Immunological Regulation of Intestinal Fibrosis in Inflammatory Bowel Disease

Abstract

Intestinal fibrosis is a late-stage phenotype of inflammatory bowel disease (IBD), which underlies most of the long-term complications and surgical interventions in patients, particularly those with Crohn's disease. Despite these issues, antifibrotic therapies are still scarce, mainly due to the current lack of understanding concerning the pathogenetic mechanisms that mediate fibrogenesis in patients with chronic intestinal inflammation. In the current review, we summarize recent evidence regarding the cellular and molecular factors of innate and adaptive immunity that are considered critical for the initiation and amplification of extracellular matrix deposition and stricture formation. We focus on the role of cytokines by dissecting the pro- vs antifibrotic components of the immune response, while taking into consideration their temporal association to the progressive stages of the natural history of IBD. We critically present evidence from animal models of intestinal fibrosis and analyze inflammation-fibrosis interactions that occur under such experimental scenarios. In addition, we comment on recent findings from large-scale, single-cell profiling of fibrosis-relevant populations in IBD patients. Based on such evidence, we propose future potential targets for antifibrotic therapies to treat patients with IBD.

Keywords: Crohn’s disease; cytokines; fibrosis; immunoregulation; myofibroblasts; ulcerative colitis.

Figure 1.

Immunopathogenesis of intestinal response to injury. The intestinal mucosa is continuously exposed to a variety of potential harmful factors both of external (eg, infections, drugs, environmental toxins) and internal (eg, genetic, inflammatory, autoimmune) origin. The initial injury inflicted by such triggers create a breach in mucosal integrity, which allows entry of bacterial elements in deeper intestinal layers, releases various products of damaged host cells, and activates the coagulation pathway. The end product is a strong local and systemic inflammatory response that is executed via a rich network of cellular and molecular mediators, including cytokines, chemokines, and various constituents of the innate and adaptive arms of immunity. This original inflammatory response induces the enrichment of the local environment with the central cellular effector of fibrogenesis, the activated myofibroblast. Although the origin of myofibroblasts in intestinal fibrosis is still unrevealed, there are several potential sources, such as local fibroblasts and pericytes, circulating fibrocytes, as well as input by epithelial-to-mesenchymal and endothelial-to mesenchymal transition. Once activated, myofibroblasts become potent producers of ECM, which consists of collagens, fibronectin, and several other substances that occupy the intercellular space.

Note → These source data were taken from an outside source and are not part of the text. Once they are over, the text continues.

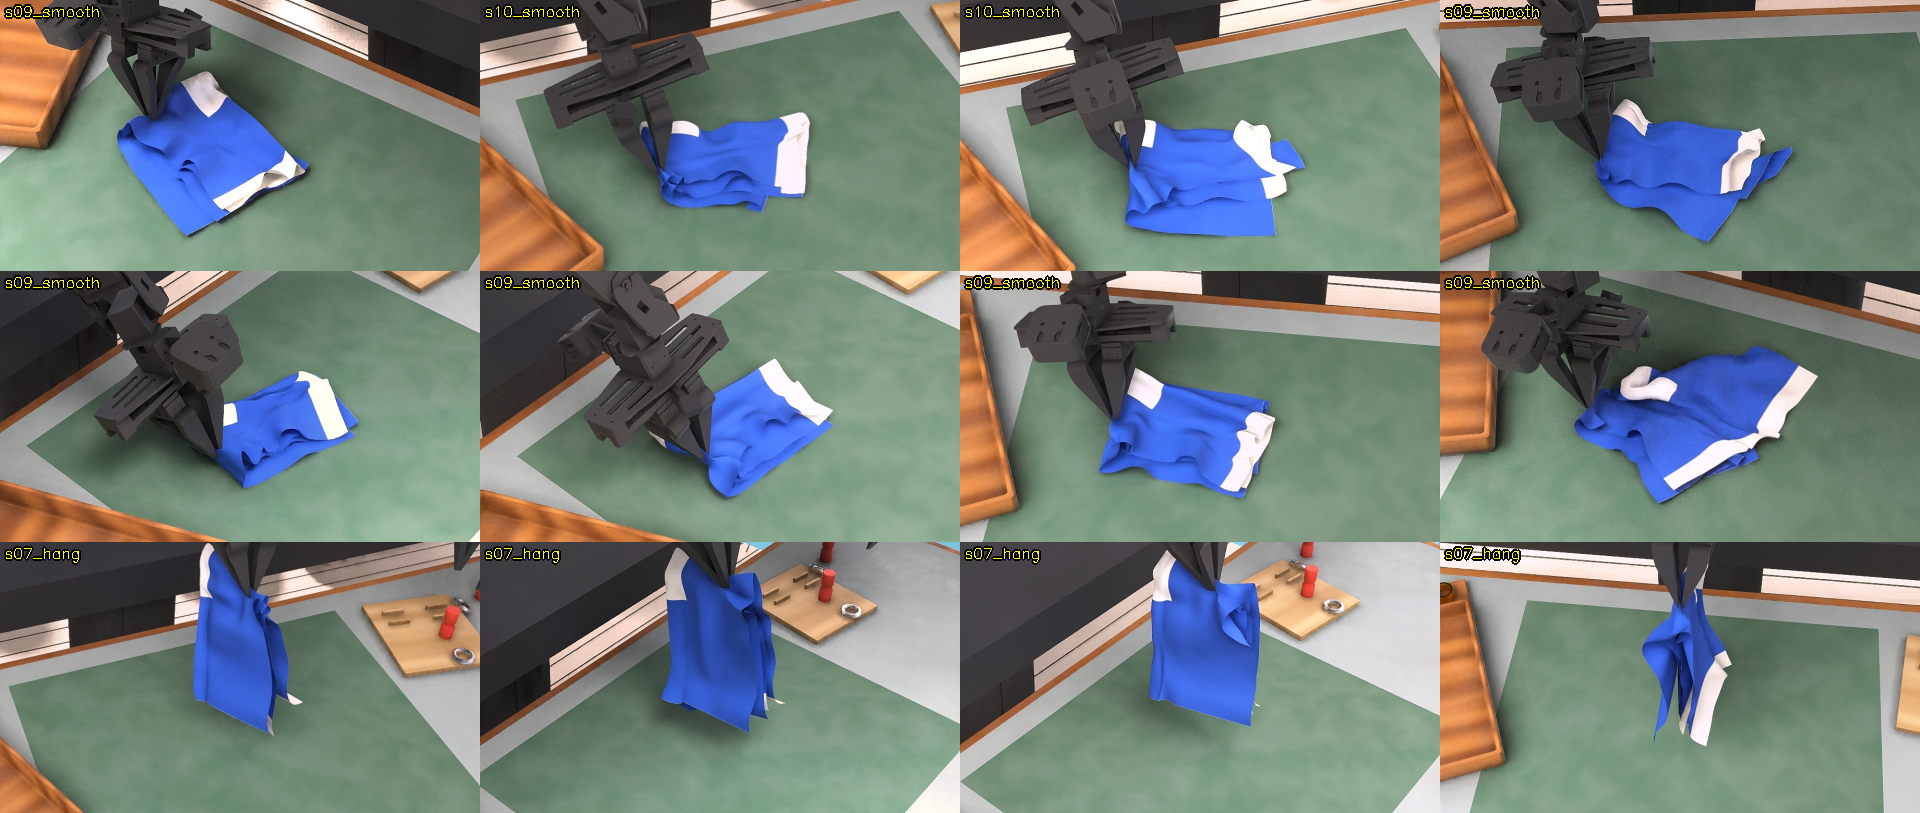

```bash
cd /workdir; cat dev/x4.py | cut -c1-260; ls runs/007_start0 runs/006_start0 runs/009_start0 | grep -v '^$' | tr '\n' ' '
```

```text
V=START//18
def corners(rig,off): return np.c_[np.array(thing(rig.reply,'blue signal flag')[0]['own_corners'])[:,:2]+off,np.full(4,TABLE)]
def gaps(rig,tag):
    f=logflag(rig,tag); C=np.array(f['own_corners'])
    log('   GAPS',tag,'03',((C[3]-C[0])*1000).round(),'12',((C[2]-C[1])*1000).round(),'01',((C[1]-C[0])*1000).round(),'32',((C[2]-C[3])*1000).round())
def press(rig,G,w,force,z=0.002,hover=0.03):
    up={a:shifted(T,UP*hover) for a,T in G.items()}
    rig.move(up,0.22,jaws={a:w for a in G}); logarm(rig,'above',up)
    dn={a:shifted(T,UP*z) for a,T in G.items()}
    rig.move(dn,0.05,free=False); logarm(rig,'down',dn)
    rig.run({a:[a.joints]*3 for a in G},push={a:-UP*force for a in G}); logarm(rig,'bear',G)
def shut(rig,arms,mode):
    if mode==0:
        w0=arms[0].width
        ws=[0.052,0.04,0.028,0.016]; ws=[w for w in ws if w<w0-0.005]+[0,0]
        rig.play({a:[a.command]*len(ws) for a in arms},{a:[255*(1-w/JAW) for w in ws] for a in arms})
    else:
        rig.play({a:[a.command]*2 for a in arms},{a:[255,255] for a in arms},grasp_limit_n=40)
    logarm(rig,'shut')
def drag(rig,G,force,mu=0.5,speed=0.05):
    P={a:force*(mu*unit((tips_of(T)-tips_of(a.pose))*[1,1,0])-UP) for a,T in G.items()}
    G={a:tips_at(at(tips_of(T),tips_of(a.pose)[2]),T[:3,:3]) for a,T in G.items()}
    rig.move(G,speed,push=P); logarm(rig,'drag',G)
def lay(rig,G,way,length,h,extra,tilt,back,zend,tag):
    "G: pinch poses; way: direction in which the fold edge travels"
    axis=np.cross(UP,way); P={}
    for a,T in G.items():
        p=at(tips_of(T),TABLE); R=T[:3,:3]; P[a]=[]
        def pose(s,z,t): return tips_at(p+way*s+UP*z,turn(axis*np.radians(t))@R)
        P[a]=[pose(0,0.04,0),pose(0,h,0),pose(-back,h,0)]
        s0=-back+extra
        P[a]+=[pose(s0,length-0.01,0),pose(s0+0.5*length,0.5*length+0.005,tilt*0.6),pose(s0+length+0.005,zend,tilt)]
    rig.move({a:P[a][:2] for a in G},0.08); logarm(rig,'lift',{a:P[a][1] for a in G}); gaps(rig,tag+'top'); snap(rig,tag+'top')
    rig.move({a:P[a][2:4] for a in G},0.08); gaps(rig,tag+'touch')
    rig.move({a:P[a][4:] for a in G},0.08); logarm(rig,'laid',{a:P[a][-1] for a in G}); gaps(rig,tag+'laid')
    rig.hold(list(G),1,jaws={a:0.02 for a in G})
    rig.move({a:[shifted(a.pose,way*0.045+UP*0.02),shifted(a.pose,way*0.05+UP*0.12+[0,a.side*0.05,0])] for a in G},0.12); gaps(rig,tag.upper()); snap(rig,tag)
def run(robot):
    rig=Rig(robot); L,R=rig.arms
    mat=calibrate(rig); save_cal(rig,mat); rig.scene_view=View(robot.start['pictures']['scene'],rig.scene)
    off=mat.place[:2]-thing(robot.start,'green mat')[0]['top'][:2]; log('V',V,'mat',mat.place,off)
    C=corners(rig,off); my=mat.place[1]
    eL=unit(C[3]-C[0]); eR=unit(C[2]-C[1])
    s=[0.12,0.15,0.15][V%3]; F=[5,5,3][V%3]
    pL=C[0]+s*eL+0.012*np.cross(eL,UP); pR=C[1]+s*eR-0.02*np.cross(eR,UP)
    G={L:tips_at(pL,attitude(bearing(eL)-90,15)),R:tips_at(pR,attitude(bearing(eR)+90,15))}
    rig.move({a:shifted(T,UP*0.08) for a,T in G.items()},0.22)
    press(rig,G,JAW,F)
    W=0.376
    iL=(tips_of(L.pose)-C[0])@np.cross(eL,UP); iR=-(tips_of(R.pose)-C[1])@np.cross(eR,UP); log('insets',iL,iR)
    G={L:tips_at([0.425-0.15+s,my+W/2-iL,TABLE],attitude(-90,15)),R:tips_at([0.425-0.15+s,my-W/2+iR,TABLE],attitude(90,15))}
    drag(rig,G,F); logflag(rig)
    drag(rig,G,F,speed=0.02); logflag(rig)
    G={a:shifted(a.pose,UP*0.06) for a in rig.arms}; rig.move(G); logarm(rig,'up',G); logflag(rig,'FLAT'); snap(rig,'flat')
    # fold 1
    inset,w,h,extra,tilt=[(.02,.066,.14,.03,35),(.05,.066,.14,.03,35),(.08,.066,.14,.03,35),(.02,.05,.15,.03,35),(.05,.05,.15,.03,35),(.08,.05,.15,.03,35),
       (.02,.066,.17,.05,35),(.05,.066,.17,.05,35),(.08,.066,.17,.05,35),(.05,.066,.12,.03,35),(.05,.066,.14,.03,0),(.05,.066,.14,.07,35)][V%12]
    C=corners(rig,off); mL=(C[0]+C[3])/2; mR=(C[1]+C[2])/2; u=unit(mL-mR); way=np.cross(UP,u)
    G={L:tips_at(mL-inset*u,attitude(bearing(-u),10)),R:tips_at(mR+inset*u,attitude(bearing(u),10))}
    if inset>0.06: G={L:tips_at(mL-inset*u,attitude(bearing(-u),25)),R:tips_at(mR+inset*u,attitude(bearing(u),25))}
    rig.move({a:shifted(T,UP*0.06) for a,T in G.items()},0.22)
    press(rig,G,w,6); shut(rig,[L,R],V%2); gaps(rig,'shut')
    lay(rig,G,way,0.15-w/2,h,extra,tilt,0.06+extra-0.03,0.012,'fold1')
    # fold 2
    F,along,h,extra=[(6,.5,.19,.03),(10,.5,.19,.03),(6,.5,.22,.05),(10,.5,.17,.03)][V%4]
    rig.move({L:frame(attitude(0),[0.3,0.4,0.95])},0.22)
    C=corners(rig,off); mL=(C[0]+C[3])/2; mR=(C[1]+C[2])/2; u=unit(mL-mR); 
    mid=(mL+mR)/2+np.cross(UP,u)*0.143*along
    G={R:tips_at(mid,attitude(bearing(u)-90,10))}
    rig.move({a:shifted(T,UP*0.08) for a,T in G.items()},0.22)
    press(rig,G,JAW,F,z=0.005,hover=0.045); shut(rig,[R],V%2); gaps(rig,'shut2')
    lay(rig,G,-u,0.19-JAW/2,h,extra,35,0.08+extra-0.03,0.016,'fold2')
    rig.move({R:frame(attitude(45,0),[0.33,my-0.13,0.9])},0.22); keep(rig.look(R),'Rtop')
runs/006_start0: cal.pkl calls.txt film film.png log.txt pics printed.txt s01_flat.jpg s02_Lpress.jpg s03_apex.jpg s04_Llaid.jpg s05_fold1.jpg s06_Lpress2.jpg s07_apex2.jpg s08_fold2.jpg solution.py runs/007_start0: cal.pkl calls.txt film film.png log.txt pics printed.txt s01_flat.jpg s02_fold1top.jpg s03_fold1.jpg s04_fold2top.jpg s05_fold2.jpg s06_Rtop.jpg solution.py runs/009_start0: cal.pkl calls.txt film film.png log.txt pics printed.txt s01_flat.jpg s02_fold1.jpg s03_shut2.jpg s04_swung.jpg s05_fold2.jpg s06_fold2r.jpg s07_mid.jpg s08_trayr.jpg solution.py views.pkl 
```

This is a tightly regulated dynamic process encompassing a delicate balance between ECM degrading matrix metalloproteinases and their inhibitors. The final outcome is dictated by the type of the initial trigger and the ensuing response and, most importantly, by the transient or persistent nature of myofibroblast-activating stimuli. During homeostatic conditions, repair mechanisms lead to complete tissue regeneration and reestablish the structural integrity of the intestinal wall. In contrast, the chronic persistent inflammation that takes place in IBD constantly fuels profibrotic mechanisms, leading to tissue scarring and resulting in anatomical and functional compromise of the affected areas of the GI tract. Abbreviations: DAMP, damage-associated molecular patterns; ECM, extracellular matrix; IBD, inflammatory bowel disease; MMPs, matrix metalloproteinases; PAMP, pathogen-associated molecular pattern; TIMPs, tissue inhibitors of metalloproteinases.